Use provides for the possibility of using and using the property. However, the user does not have the right to restrict other persons' access to it. One of the key distinctive features of use is the extraction of its useful properties from property.
Use and ownership of property
Ownership
- this is the ability to actually possess property, so to speak, physical “dominion” over it. The right of possession in relation to tenants allows them, firstly, to determine various conditions of access to the property and, if necessary, to physically influence it. For example, moving rental property in space (provided that it is movable).
This important circumstance allows the tenant to use the property more rationally. Depending on current needs, in the right place and at the right time, the tenant can use the leased property at his discretion without downtime. This is confirmed by established judicial practice.
Right to use property
- This is the right to extract useful properties from property. Regarding rental relations, the use of property must be carried out in accordance with the terms of the concluded agreement. So according to paragraph 1 of Art. 615 of the Civil Code of the Russian Federation The tenant is obliged to use the leased property in accordance with the terms of the lease agreement, and if such conditions are not specified in the agreement, in accordance with the purpose of the property.
Please note that the use of the leased property is the main purpose of the entire lease agreement.
It is for the tenant's ability to use the leased property that rent is charged. Ownership of property here is, oddly enough, secondary; the main right when renting is, of course, the ability to use the property. The key word here is opportunity. In reality, the tenant may not use the property; it is important that he has such an opportunity. Whether he realizes his opportunity or not is his right. This is a very important point.

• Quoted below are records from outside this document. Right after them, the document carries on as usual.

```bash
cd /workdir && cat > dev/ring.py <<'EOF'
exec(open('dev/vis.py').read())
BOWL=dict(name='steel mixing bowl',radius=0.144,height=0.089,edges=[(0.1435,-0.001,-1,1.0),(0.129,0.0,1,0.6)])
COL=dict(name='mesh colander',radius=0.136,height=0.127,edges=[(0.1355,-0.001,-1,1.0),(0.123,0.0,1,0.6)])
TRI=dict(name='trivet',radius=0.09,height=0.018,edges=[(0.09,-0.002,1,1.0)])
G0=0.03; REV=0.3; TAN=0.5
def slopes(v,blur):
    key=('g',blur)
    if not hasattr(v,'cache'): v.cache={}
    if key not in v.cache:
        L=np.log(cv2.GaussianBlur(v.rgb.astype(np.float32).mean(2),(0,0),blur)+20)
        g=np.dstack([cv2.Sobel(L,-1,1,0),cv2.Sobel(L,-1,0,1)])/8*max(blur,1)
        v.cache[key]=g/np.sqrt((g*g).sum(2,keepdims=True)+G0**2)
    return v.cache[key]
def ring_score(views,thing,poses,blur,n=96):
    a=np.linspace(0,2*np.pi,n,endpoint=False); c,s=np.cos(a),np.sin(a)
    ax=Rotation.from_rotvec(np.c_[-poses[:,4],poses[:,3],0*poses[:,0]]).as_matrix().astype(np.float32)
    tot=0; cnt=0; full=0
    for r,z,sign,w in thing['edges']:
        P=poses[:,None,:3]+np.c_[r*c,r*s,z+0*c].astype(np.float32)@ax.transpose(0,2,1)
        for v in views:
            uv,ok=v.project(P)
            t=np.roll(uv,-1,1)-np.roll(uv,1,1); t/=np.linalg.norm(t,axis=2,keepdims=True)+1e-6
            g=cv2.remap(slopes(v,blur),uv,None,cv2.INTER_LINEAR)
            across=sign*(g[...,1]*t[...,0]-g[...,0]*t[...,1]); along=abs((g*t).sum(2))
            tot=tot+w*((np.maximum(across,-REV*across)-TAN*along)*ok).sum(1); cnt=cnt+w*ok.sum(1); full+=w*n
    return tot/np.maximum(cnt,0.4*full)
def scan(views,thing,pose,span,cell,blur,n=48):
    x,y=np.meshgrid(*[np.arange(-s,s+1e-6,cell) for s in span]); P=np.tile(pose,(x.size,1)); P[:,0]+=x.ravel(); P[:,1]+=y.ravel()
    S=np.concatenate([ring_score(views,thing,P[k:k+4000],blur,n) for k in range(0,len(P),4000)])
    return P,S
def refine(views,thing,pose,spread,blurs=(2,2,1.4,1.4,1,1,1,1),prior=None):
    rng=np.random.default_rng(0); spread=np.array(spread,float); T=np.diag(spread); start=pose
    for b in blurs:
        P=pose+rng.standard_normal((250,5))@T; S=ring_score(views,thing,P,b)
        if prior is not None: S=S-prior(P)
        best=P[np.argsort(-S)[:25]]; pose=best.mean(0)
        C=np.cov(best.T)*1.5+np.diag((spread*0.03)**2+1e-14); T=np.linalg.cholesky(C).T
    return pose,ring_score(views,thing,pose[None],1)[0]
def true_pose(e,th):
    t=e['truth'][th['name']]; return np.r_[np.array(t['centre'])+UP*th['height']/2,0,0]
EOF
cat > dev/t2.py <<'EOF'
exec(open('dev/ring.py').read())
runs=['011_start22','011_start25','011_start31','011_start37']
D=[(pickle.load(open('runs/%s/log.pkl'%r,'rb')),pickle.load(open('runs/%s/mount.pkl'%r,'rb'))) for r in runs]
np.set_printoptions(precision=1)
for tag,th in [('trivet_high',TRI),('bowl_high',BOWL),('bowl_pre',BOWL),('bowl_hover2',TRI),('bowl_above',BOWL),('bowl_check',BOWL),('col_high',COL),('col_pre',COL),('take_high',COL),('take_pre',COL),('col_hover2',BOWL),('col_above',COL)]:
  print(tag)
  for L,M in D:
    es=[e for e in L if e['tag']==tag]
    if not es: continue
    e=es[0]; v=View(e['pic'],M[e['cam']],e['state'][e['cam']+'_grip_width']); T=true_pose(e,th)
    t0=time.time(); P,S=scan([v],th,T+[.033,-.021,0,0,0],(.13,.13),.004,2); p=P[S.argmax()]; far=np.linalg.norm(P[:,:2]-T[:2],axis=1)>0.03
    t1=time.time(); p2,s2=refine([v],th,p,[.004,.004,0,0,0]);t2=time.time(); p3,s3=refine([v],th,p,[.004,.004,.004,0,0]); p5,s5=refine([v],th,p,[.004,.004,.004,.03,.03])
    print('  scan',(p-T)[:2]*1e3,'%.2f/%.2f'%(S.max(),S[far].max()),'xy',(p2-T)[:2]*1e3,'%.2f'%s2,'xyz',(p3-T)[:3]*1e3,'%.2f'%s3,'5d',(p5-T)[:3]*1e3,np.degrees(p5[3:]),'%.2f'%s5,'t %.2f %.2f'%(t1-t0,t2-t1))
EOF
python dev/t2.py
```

The tenant is essentially not obliged to pay the lessor the rent stipulated by the contract for the period during which he is actually deprived of the opportunity to use the leased property. The tenant has the right to demand from the lessor the return of funds (rent payments) paid by him during this period.
This legal position is confirmed by judicial practice.
Right to dispose of property
- The ability provided by law to determine the legal fate of a thing. The order is carried out through the execution of legal acts, i.e. actions aimed at achieving legal consequences. When disposing of a thing, the owner sells it, donates it, leases it, etc.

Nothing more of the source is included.